Em minha alocução, afirmei:
"As universidades privadas ganham dinheiro enganando alunos, dando-lhes ensino de péssima qualidade. As instituições públicas, e algumas confessionais, com todos os defeitos, fornecem conhecimentos rigorosos, próximos dos padrões cosmopolitas."
"Até o governo Collor, devido às falcatruas e às trocas de favor no Congresso, o Estado enviava muito dinheiro para universidades de beira de esquina, que nem sequer laboratórios e bibliotecas possuíam."

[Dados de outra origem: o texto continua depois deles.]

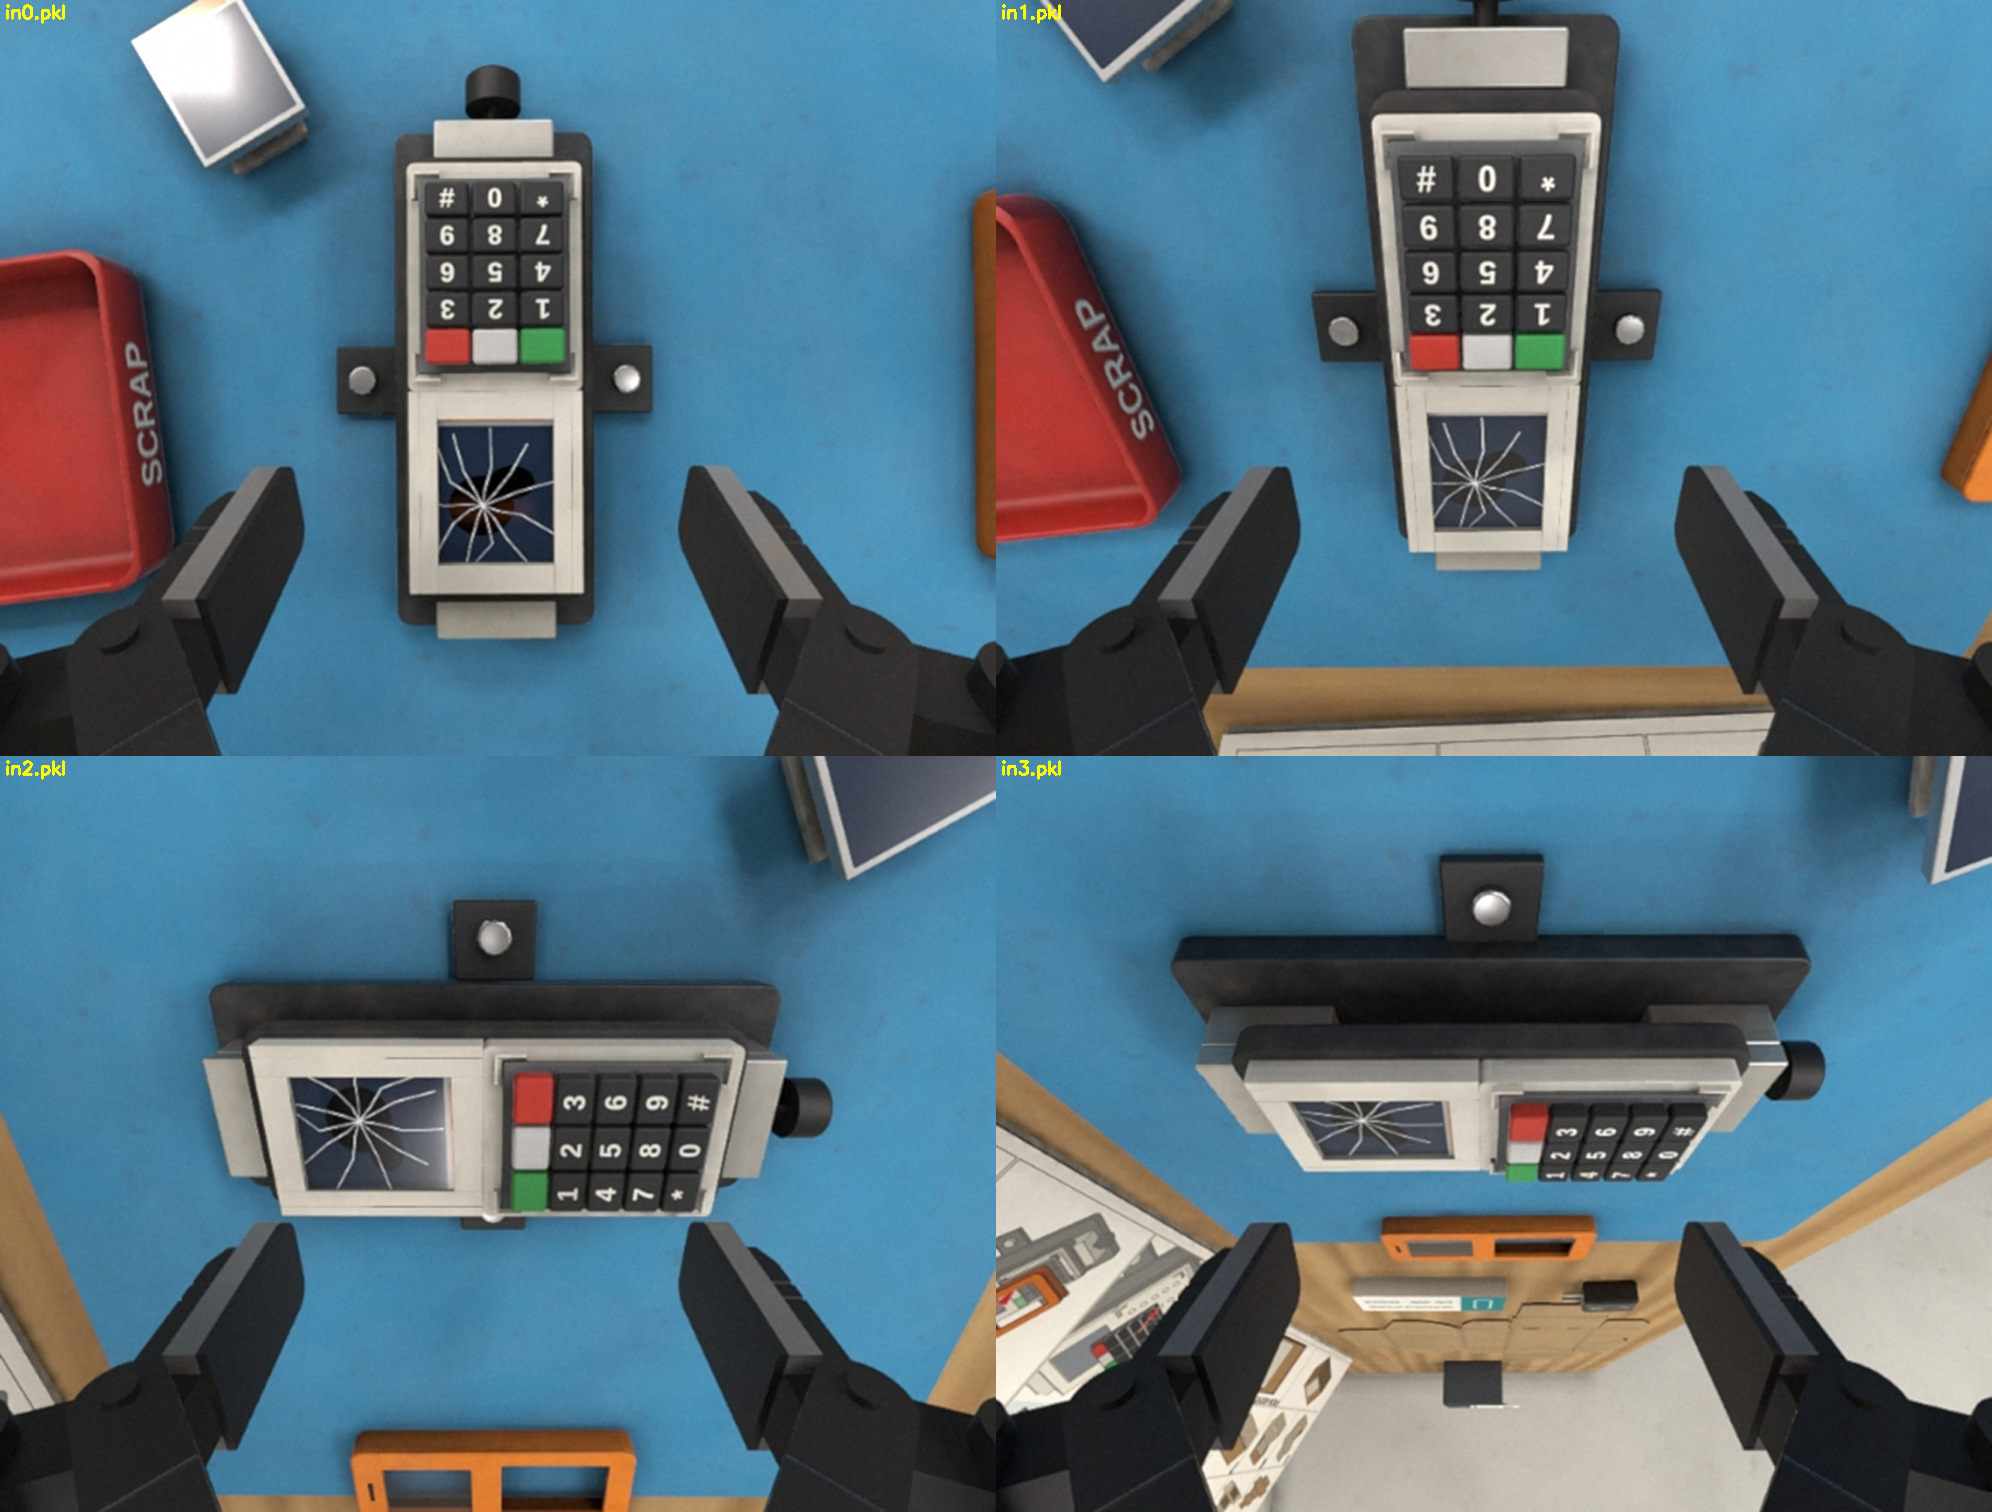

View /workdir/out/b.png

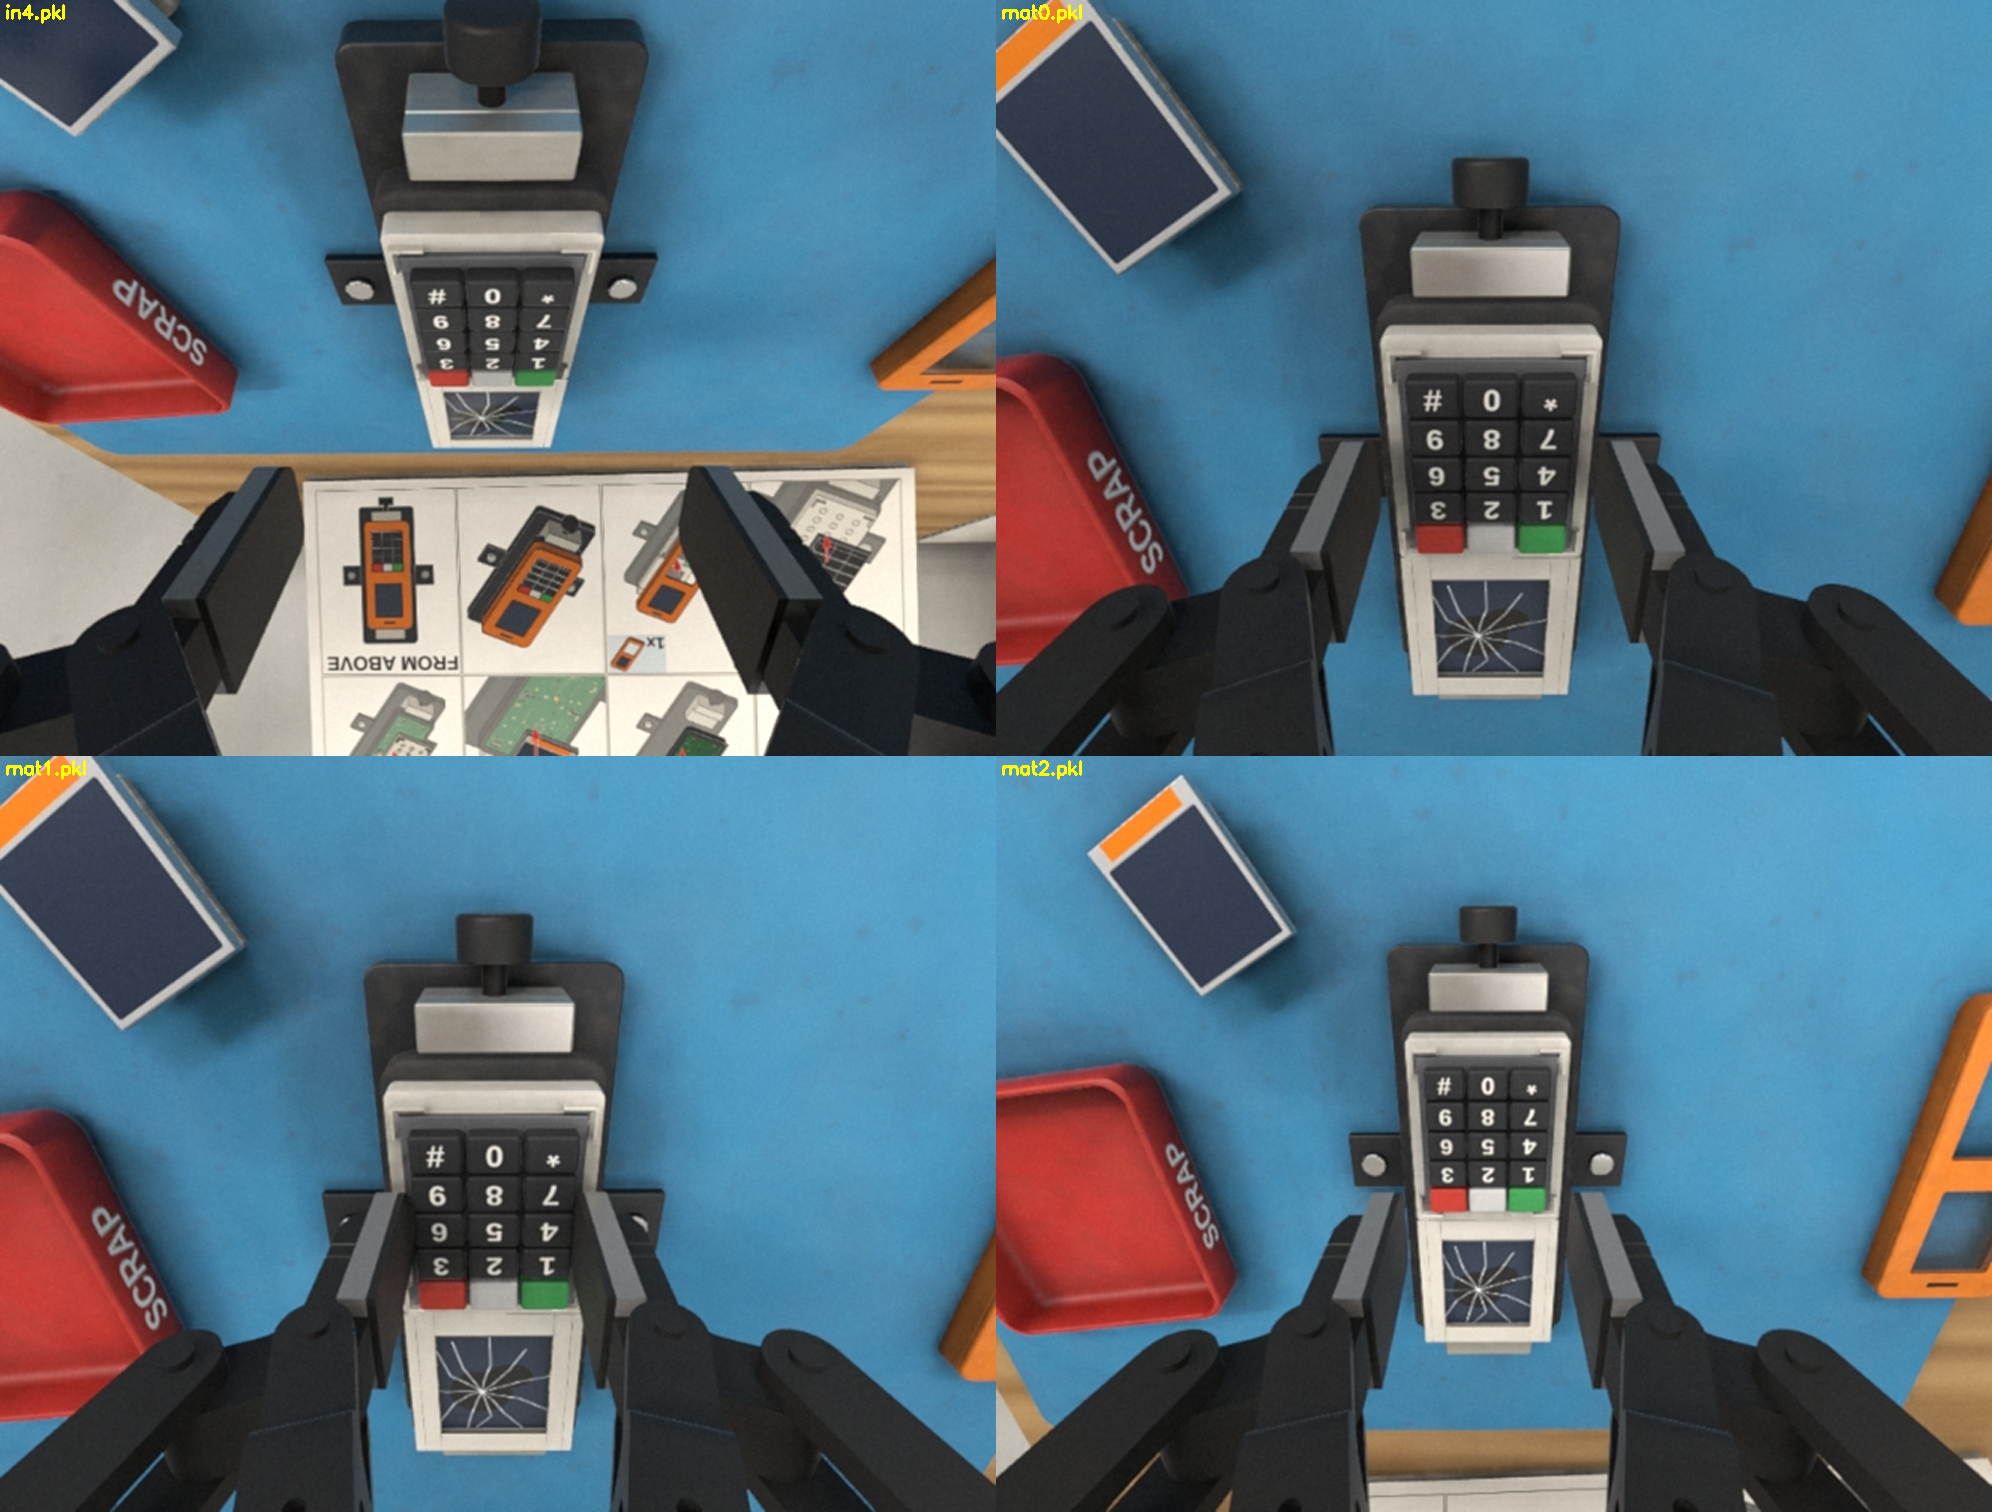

"Mesmo em inspeções benevolentes do MEC nas faculdades privadas, as ditas instituições enfrentavam os fiscais emprestando bibliotecas inteiras de uma escola para outra. Para que o número mínimo de livros e aparelhos exigido por lei fosse obedecido, o 'deus ex machina' era a companhia de mudanças. Aristóteles ensinava andando. As universidades privadas moviam-se ao tom de 'o mundo gira, a Lusitana roda'. Eram peripatéticas a seu modo."
"A conivência entre burocratas e governantes terminou no fechamento, por corrupção, da mais alta instância educativa do país, o Conselho Federal. Os donos do ensino privado se apossavam de verbas públicas -não raro por meio de bolsas que nunca chegaram aos alunos- e baixavam o nível ético e científico de suas escolas, pouquíssimas merecendo o nome de 'universidade', uma vez que o todo curricular e o de pesquisa exigidos por lei não eram atendidos. A CPI do Orçamento não deixou dúvidas sobre esse prisma".
A professora Durham declarou para as 200 pessoas do auditório que o retrato apresentado por mim das universidades privadas era uma "caricatura".
Graças aos céus, a mesa redonda foi gravada. O que diz Giannotti sobre o mesmo tema? "Há faculdades sem bibliotecas, que tomam estantes emprestadas quando temem a chegada da fiscalização. Há escolas que são caça-níqueis (...). A Constituição determina que uma universidade seja também um centro de pesquisas, algo maior que um conjunto desconexo de cursos. Nesse critério, metade das universidades existentes estão desqualificadas".
Caricatura? O costume oficial é olvidar a escrita. A letra, embora efêmera, ostenta mais solidez do que os espíritos cegos pelos interesses políticos ou ideológicos.
Nem toda universidade particular entra no rol das espeluncas. Muitas universidades oficiais precisam receber modificações. Esse é um trabalho que exige respeito e cautela. Abrir a máquina de calúnias contra os campi, indiscriminadamente, só favoreceu, até hoje, as fábricas de diplomas, fontes de atraso mesmo na produção de mão-de-obra qualificada. Os seus donos recebem a conivência dos que deveriam exigir rigor científico.
A política oficial de ciência e tecnologia, ela sim, é impagável. Se forem realizados os cortes propostos pela Secretaria do Planejamento para o CNPq e a Capes, entraremos no século 21 como enorme caranguejo, rumo às cavernas e à Pré-História.